My father is a retired cardiovascular thoracic surgeon. My childhood memories are punctuated with instances of him being called away from home for emergency surgeries. On those days, and many others over his long career, he never questioned whether the patients whose lives he was trying to save were able to pay for his services. He had taken the oath to heal to the best of his ability all those who presented themselves—and he spent his career doing so.
My father is long retired, and I chose to pursue academia, not medicine. But I believe that the duties of those in healing and medicine are much the same: to serve those who present themselves—regardless of their ability to pay.
In higher education, we don’t—yet—have our own official version of the Hippocratic oath. But at Middlebury, we do have a mission that serves as our moral directive. In part, our mission declares that “through a commitment to immersive learning, we prepare students to lead engaged, consequential, and creative lives, contribute to their communities, and address the world’s most challenging problems.”
These students—our students—are increasingly coming to us requiring financial aid to make the full Middlebury experience accessible. In fact, this year 42 percent of our students received some kind of financial assistance to attend. This percentage is similar to, although on the low end, of what our peer colleges provide.

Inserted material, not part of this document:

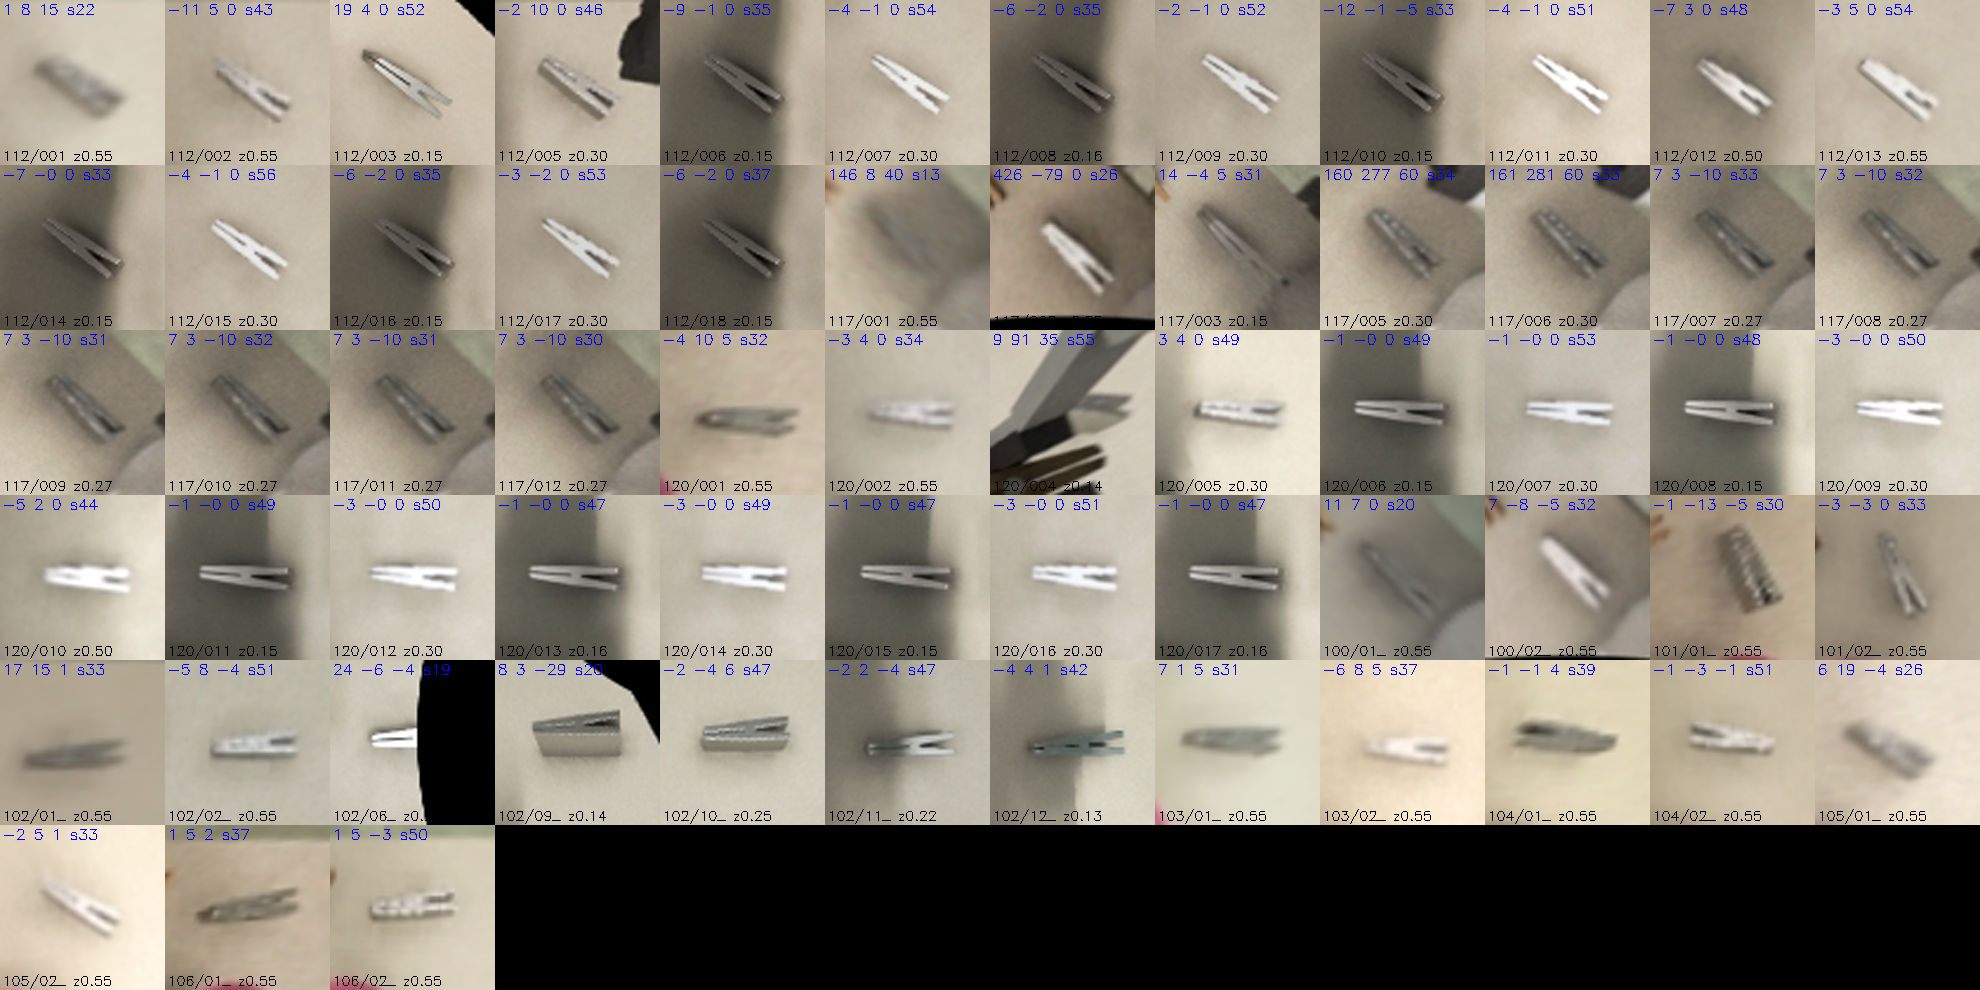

As a need-blind institution, Middlebury admits the most qualified students among our applicants. We also meet every enrolled student’s full demonstrated financial need—the cost of attending less the family’s estimated financial contribution. We are committed to each of these policies and to maintaining and strengthening our financial sustainability.
But rising inequality means that Middlebury needs to increase its ability to provide financially for our students.
As we educate young people across our schools to address the world’s most challenging problems, we must acknowledge that inequality is one of those problems. In the United States, income disparity is increasing. If current trends continue, soon top students will come mostly from places and families for whom a Middlebury education is beyond reach. But we must still continue to be able to reach them—and keep them. We must increase our efforts to make Middlebury a place of welcome, supporting all students so that they know that they belong.
That goes beyond support for the cost of attendance, and into support for the cost of experience. Being a Middlebury student means receiving an extraordinary, rewarding, and affirming education in and out of the classroom, with equal opportunities to participate in clubs and sports, internships and experience abroad, spiritual and religious life, and cultural and artistic expression. In doing so, we are changing and broadening the Middlebury experience to be more appealing to, and reflective and inclusive of, today’s and tomorrow’s student body.
Being a need-blind institution can help increase educational access for top students. But we are competing with our peer institutions to enroll these same students, and we are falling behind in our ability to do so. Currently, we rank 11th out of 16 in relation to our peers in the percentage of undergraduate students to whom we give financial aid.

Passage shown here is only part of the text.